= Ryan Sidney =

American basketball player

Ryan Geoffrey J. I. Sidney (born May 25, 1982) is an American former basketball player who played as a shooting guard (listed 6'2"/1.88 m).

==Early life==
Sidney was born on May 25, 1982 in Ann Arbor, Michigan.

==College career==

Sidney played college ball for Boston College from the Big East Conference between 2000 and 2003, where he based himself as the team's sixth man and was part in the college's transition from being last in the conference to winning it twice, and holding the Win-Lose odd record in the team's history. They managed to make it to the NCAA Division I but not to the higher stages in it. In one of the workouts he broke his jaw and played with a cast for two months. During his 3rd year there (2002/2003) his eldest son was born, and he was involved in a turning point event: his best friend and teammate, Andrew Bryant, was kept hostage in the Rubenstein Dorms just a few floors beneath Sidney's apartment by a man from another college, a man knocked on Sidney's door and informed him on the event, Sidney rushed down and tried to negotiate with the gun holder, the authorities arrested all three present in the scene, Sidney was cleared of charges but decided to drop out of college for "personal reasons", his chances of being picked in the NBA draft suffered a decline. He then decided to finish his degree in Cheyney University of Pennsylvania, the small school played in the NCAA Division II, by the end of the year (2003/2004) Sidney registered to the 2004 NBA draft and went undrafted.

==Professional career==
He moved overseas and played for Mersin Büyükşehir Belediyesi S.K. from the Turkish 2nd Division, where he proven himself to be above the league's standards, leading the league with 30.2 points per game, his team won the title and advanced to the Turkish Premier League.

In the summer of 2005 Sidney signed with the Israeli medium-sized club Maccabi Rishon LeZion from the Israeli Basketball Super League coached by Guy Goodes, and managed to contribute in leading the team to the league's Final Four in 2005/2006 and alongside being the fans' favorite, he was named All-Israeli League Defensive Team. In the summer of 2006, following the Second Lebanon War, Sidney was the only foreign player from the previous season to be signed for the 2006/2007 season, where the team played in the FIBA Eurocup Challenge, however his stats were not the same during the year and he was released in January 2007 to make room for American power forward/center Brandon Kurtz and left for playing in a minor league in the United States.

He then proceeded for playing in Spain and Italy for brief stints and finished his career in Aliağa Petkim from the Turkish Premier League for the 2007/2008 season, when he decided to quit professional basketball.

==After retirement==
Between 2008-2010 he worked as a bartender according to his LinkedIn profile.

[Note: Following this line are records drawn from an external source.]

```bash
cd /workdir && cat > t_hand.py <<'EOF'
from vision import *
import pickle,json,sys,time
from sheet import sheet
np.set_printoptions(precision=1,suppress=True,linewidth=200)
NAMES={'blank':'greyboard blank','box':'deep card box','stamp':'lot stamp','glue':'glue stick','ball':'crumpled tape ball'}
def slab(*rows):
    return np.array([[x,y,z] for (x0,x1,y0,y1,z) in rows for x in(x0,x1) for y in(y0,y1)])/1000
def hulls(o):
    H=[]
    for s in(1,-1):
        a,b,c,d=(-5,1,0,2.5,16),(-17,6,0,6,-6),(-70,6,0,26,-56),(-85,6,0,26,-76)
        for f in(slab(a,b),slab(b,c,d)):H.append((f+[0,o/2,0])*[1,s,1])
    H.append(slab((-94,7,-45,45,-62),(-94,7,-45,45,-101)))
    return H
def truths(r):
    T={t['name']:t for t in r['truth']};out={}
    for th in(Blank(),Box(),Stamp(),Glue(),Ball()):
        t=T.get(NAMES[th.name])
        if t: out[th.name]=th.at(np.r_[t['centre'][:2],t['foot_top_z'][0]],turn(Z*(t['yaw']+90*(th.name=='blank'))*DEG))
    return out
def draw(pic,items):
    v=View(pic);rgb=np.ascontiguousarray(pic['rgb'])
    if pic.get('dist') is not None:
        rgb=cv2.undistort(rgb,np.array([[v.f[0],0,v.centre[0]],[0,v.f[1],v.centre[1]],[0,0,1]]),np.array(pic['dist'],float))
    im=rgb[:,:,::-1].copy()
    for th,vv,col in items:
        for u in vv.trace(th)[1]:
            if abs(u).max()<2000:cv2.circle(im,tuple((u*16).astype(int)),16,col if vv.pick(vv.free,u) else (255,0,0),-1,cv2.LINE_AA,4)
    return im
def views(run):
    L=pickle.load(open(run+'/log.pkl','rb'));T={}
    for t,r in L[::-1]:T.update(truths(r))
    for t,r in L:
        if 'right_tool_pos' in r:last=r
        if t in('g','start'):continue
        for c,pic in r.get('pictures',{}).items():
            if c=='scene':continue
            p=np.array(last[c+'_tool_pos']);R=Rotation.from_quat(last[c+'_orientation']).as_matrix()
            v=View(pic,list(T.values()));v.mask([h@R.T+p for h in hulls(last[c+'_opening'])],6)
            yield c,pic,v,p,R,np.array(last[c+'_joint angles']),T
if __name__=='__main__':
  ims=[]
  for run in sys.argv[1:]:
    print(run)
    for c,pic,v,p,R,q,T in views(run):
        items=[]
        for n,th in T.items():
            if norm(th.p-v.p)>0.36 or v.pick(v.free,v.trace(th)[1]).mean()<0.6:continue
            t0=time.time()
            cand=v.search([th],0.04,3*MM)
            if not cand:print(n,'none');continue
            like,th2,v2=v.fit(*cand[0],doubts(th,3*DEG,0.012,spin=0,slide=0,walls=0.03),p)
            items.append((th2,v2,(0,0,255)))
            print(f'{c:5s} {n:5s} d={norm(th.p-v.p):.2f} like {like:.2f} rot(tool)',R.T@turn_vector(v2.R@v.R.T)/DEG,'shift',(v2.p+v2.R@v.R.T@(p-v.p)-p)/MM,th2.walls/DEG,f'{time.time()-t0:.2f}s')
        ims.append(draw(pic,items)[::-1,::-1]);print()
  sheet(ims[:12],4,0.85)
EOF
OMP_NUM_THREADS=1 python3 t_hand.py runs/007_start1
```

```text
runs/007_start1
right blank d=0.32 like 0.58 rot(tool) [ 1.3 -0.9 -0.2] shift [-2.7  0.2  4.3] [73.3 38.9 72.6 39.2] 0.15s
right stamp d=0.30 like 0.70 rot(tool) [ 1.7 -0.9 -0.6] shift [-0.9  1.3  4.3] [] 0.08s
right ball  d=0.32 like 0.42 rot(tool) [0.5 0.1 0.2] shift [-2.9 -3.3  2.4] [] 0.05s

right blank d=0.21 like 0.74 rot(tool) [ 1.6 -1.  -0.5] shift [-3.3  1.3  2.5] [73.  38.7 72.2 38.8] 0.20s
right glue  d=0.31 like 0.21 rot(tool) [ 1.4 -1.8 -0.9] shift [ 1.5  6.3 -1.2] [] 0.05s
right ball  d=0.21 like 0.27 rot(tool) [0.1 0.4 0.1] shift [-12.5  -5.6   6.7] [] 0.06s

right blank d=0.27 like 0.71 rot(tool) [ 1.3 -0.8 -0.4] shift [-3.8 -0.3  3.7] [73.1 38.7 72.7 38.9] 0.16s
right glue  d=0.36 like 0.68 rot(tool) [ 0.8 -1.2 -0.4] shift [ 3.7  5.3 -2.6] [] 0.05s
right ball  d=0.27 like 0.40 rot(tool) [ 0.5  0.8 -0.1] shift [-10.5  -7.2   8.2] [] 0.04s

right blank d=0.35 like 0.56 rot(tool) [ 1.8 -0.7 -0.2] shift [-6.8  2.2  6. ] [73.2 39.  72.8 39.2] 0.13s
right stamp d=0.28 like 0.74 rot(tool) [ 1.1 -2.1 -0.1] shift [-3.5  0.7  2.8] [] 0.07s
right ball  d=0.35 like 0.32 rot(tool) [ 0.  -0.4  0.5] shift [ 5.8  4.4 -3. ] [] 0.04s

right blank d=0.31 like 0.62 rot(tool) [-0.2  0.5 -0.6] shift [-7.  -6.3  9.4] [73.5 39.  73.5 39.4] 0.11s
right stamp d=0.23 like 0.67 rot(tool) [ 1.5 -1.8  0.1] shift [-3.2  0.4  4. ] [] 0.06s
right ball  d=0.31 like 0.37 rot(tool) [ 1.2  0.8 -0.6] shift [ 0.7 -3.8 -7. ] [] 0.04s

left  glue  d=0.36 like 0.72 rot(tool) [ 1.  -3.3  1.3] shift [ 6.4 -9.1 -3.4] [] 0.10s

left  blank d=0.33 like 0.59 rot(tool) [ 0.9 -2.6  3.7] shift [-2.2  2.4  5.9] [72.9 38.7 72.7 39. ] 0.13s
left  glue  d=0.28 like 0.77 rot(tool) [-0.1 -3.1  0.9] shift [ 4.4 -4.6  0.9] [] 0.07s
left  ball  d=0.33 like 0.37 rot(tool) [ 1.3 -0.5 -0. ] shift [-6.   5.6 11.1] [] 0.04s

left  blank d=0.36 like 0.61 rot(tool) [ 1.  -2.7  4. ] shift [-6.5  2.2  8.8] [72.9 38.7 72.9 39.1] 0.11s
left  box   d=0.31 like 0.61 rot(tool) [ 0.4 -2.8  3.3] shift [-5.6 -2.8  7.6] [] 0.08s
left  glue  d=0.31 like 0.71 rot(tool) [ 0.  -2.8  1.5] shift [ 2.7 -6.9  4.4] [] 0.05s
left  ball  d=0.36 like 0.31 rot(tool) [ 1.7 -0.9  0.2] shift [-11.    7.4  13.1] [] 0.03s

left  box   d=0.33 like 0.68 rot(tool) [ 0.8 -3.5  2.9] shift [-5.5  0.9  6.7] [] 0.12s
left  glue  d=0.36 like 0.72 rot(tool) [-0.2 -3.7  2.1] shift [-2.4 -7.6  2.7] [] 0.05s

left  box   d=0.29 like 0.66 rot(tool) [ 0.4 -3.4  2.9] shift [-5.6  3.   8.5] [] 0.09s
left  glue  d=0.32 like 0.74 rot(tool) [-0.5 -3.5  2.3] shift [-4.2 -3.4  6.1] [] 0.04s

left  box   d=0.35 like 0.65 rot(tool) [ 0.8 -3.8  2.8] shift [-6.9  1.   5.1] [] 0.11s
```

In 2009, he gave an interview about his career to the Boston College paper and stated he's now a contractor who own a construction company in his hometown of Ann Arbor, Michigan and that he's not regretting about his career choices (mentioning that by the age of 27 he already filled 3 passports, and traveled around the Middle East, Egypt, Dubai and Greece). In 2010, he played in the amateur Northville, Michigan league for the "Champs" team.